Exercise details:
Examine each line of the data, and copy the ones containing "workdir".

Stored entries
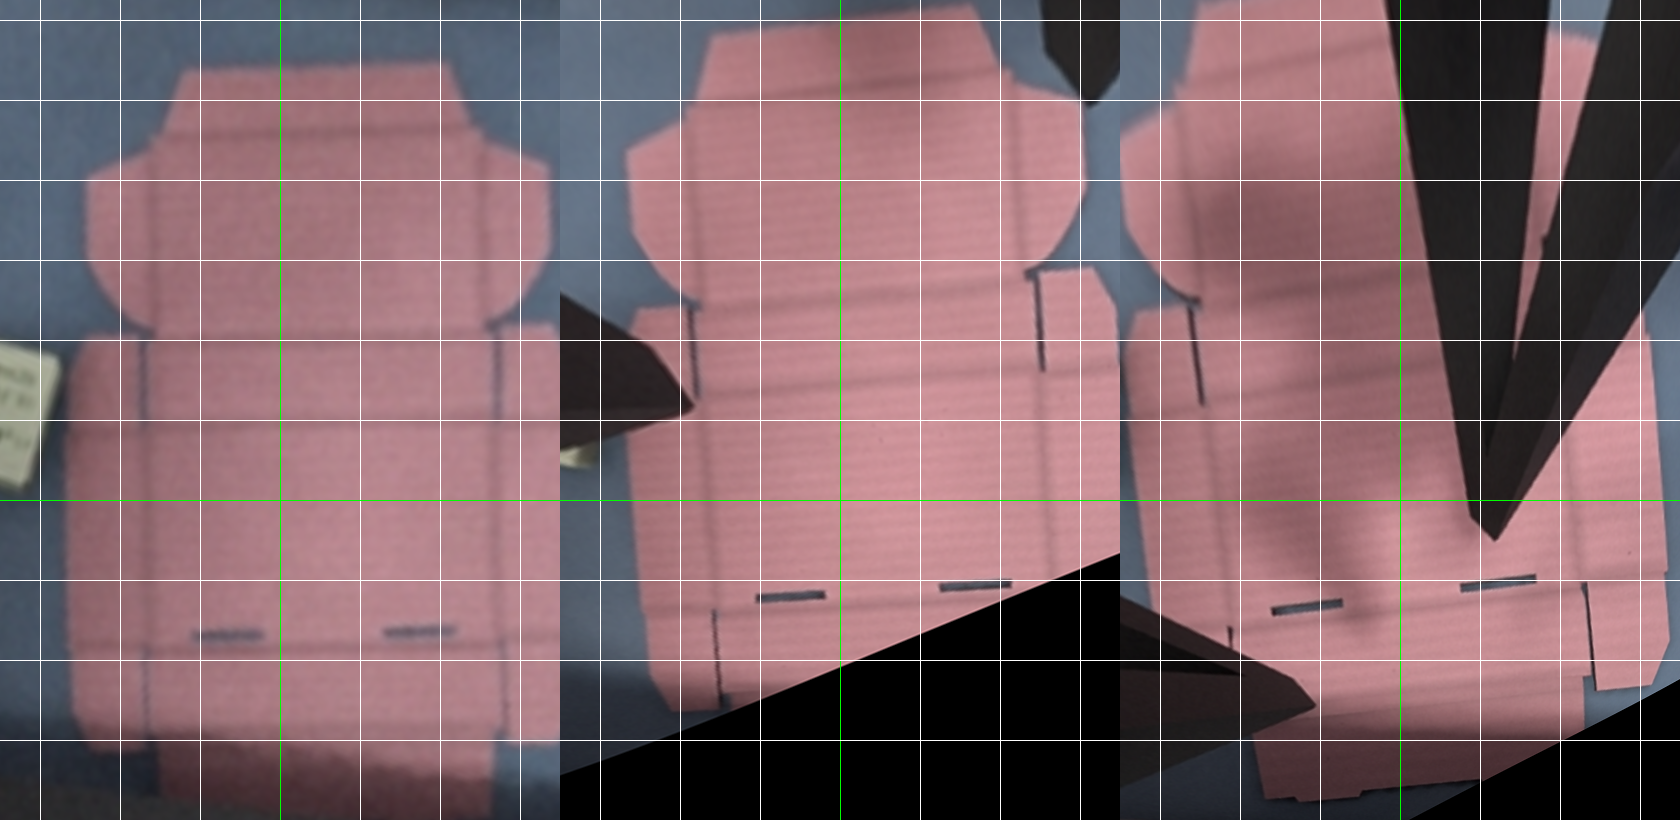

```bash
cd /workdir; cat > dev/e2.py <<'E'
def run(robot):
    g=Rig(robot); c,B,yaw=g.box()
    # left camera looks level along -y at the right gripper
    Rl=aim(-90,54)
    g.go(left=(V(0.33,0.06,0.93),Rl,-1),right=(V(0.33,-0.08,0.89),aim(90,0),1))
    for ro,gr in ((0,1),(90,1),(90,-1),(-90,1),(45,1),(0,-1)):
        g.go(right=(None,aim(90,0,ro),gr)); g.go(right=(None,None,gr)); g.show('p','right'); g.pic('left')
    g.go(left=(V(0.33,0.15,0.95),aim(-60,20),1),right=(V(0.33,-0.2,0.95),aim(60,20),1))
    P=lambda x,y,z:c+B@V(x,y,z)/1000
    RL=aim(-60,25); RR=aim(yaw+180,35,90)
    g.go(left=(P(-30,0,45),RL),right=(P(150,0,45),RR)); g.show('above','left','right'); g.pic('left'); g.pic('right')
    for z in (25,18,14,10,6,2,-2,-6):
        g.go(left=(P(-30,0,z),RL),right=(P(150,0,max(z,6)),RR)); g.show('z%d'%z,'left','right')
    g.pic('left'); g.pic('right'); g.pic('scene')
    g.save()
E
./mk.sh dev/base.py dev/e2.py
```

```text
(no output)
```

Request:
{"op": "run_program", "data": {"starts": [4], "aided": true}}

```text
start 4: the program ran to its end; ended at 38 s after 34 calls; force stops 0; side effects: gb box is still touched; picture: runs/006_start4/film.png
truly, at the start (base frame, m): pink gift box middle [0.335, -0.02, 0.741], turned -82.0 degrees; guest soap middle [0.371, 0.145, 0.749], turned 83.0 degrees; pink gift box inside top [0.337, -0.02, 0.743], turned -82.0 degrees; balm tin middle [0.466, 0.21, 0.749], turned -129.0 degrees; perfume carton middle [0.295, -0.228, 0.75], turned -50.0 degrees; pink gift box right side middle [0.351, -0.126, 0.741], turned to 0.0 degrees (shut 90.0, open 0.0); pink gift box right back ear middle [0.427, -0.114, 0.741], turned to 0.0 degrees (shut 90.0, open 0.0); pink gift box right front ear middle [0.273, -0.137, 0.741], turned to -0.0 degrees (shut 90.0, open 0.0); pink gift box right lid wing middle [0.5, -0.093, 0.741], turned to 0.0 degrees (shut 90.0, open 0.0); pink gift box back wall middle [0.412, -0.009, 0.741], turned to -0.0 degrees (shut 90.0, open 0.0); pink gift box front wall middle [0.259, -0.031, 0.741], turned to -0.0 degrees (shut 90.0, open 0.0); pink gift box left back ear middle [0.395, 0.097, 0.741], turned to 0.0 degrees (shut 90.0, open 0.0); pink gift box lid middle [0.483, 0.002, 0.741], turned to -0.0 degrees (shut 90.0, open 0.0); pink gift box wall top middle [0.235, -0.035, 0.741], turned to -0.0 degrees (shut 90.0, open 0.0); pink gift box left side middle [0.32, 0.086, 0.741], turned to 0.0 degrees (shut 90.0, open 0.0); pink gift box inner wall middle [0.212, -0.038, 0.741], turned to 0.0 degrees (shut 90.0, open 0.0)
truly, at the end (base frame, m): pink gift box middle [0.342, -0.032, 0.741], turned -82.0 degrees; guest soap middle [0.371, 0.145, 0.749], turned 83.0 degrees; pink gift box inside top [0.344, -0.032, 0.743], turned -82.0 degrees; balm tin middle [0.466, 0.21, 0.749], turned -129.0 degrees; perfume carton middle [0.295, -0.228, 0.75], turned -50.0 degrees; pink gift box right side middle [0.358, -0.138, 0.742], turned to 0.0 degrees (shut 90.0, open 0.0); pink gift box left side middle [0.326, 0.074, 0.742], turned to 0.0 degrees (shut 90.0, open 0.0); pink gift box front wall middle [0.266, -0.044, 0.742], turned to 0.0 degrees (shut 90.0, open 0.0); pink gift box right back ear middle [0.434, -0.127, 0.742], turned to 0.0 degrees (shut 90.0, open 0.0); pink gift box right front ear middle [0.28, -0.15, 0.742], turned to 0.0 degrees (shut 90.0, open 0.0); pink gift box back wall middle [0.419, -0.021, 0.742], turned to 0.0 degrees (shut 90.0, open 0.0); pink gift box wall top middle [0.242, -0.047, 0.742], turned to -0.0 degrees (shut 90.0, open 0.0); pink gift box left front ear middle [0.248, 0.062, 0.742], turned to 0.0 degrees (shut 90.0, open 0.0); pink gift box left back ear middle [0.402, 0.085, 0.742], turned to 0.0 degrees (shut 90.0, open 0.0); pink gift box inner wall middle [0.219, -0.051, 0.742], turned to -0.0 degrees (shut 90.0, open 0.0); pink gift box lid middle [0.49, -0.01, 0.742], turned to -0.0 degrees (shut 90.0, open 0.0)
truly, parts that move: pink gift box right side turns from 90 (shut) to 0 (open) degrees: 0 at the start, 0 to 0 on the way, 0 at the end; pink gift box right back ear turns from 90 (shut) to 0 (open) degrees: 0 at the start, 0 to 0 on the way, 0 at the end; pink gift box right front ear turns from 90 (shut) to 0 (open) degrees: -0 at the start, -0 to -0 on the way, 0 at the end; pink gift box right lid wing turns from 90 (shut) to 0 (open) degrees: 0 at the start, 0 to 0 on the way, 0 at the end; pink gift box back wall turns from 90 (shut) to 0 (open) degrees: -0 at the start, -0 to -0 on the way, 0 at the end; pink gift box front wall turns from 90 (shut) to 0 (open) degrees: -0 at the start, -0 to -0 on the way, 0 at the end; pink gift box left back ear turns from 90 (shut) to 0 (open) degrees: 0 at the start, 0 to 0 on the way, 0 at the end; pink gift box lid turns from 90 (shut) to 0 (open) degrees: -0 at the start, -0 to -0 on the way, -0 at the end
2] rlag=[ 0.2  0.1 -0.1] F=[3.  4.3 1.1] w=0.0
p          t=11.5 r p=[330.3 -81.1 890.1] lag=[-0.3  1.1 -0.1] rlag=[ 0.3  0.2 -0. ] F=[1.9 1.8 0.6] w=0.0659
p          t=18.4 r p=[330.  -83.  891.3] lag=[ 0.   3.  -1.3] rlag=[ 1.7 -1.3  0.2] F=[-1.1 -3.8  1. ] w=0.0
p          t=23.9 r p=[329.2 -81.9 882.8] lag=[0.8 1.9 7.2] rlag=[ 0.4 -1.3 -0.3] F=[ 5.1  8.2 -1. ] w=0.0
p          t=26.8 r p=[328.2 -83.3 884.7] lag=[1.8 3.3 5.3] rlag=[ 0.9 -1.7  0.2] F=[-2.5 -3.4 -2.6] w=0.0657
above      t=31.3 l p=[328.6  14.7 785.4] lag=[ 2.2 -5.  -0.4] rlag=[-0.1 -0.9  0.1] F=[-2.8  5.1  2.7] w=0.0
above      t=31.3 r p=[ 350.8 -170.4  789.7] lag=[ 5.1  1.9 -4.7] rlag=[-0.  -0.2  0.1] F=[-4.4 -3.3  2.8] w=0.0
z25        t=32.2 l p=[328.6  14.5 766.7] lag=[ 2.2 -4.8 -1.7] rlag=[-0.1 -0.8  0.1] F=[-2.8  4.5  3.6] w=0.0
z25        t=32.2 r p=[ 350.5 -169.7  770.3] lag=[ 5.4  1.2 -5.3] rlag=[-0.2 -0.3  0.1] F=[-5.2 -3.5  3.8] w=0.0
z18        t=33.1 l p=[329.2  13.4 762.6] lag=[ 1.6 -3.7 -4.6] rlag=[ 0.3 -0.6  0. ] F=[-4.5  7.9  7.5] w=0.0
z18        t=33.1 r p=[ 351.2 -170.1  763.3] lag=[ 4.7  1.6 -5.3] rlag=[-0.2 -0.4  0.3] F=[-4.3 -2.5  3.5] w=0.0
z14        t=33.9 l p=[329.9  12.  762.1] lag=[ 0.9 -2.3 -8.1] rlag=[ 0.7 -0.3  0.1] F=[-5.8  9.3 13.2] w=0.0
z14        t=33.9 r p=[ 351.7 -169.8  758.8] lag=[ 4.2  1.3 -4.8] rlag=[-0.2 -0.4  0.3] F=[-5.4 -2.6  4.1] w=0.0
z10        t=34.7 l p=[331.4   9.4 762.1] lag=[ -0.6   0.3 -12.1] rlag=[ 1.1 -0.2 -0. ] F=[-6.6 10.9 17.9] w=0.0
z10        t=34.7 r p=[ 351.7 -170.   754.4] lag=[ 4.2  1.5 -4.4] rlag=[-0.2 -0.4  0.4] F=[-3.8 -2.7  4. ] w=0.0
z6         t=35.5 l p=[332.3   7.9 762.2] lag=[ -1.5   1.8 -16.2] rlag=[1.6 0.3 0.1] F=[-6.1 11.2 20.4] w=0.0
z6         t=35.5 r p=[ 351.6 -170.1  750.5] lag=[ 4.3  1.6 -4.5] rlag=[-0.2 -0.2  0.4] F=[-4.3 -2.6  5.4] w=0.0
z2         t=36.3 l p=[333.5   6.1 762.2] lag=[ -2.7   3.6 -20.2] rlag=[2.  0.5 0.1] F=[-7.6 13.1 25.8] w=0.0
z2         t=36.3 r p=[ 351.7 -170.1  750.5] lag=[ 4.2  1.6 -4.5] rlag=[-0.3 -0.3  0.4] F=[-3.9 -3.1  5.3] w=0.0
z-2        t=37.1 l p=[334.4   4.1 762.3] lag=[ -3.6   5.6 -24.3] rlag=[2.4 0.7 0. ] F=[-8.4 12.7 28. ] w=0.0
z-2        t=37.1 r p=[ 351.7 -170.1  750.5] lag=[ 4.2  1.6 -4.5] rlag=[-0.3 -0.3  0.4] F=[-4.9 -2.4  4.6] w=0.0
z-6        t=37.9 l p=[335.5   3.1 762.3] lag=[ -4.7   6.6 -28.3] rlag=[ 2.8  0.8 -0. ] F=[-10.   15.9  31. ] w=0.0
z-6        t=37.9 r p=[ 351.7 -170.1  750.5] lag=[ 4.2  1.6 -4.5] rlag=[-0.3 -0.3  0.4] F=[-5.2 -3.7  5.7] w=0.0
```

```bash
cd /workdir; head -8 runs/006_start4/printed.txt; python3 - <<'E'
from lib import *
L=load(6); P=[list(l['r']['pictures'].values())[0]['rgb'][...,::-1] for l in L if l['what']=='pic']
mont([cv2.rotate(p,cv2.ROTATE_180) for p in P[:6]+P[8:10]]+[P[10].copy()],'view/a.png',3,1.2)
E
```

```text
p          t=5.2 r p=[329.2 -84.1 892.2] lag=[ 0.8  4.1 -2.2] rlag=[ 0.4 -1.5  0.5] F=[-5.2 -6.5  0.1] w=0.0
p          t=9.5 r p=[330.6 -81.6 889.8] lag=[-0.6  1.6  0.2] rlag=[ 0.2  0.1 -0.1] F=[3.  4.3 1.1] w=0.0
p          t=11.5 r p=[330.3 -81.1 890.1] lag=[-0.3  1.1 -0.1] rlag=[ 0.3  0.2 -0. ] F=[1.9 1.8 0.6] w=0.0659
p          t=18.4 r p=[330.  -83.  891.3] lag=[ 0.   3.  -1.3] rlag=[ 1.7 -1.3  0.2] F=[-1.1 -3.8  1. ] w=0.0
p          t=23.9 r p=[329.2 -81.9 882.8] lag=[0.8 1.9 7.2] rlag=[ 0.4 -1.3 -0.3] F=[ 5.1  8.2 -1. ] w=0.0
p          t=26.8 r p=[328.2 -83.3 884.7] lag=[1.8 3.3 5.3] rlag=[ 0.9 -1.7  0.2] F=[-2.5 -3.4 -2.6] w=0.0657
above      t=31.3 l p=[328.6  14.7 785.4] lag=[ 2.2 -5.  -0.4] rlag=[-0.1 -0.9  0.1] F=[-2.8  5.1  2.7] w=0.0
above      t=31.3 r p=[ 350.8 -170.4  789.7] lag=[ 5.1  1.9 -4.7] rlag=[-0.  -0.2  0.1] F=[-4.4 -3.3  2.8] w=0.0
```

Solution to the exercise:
cd /workdir; cat > dev/e2.py <<'E'
cd /workdir; head -8 runs/006_start4/printed.txt; python3 - <<'E'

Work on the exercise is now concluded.